Ouverture des magasins: la liberté n’est pas une potion magique

Les partisans de la libéralisation totale des heures d’ouverture des commerces viennent d’essuyer trois défaites. Les deux premières sont politiques: Mi-septembre, le grand conseil vaudois a refusé d’entrer en matière sur la possibilité d’autoriser l’ouverture des commerces deux dimanches supplémentaires. Presque au même moment, les électrices et électeurs fribourgeois refusaient une prolongation des horaires d’ouverture des commerces le samedi. La troisième défaite est juridique: Le tribunal administratif fédéral (TAF) vient de confirmer une décision du secrétariat d’Etat à l’économie interdisant aux supermarchés des stations-service (ou shops, en anglais dans le texte) d’ouvrir 24 heures sur 24. Le TAF a mis à nouveau les choses au point: Le travail de nuit est dangereux pour la santé et ne saurait être admis pour des motifs aussi vagues que «les besoins d’une certaine clientèle».

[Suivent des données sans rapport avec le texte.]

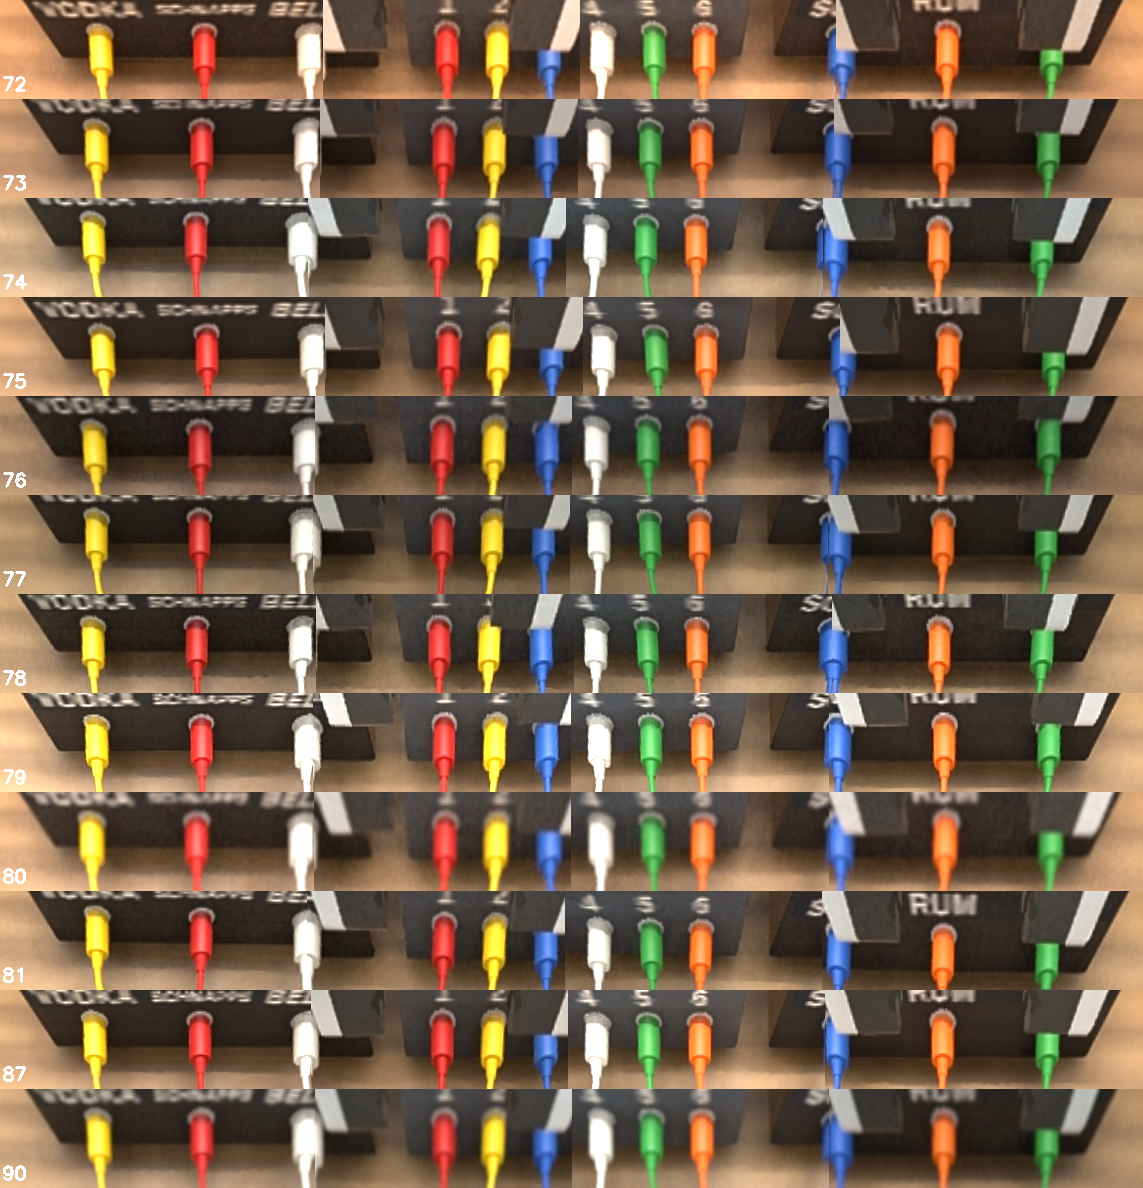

Mais, malgré ces échecs, les partisans d’une libéralisation totale des heures d’ouverture ne baissent pas les bras. Ainsi, aux chambres fédérales, deux interventions parlementaires du PLR demandent pour l’une d’autoriser le travail de nuit dans les supermarchés de stations-service, pour l’autre de laisser aux cantons une liberté totale en matière d’heures d’ouverture des commerces. A cela s’ajoutent les déclarations du directeur de Suisse Tourisme en faveur d’ouvertures dominicales généralisées, censées «attirer les touristes» et «doper la croissance», et celles de la présidente du conseil d’administration de Coop, qui plaide pour une liberté totale de fixer les horaires, «en fonction du marché», ce qui «créerait des emplois pour ceux qui souhaitent travailler n’importe quand». On assiste ainsi à une escalade: La libéralisation totale n’est désormais plus un tabou, alors que les propositions précédentes étaient plutôt assimilables à une «stratégie du saucisson», qui opère par tranches digestes, discrètes et surtout plus difficiles à contester qu’une attaque frontale. Faisaient notamment partie de cette stratégie les ouvertures dominicales dans les grandes gares, l’autorisation du travail dominical et nocturne des jeunes de moins de 20 ans et la possibilité pour les cantons d’autoriser jusqu’à quatre ouvertures dominicales supplémentaires par an, dans tous les commerces.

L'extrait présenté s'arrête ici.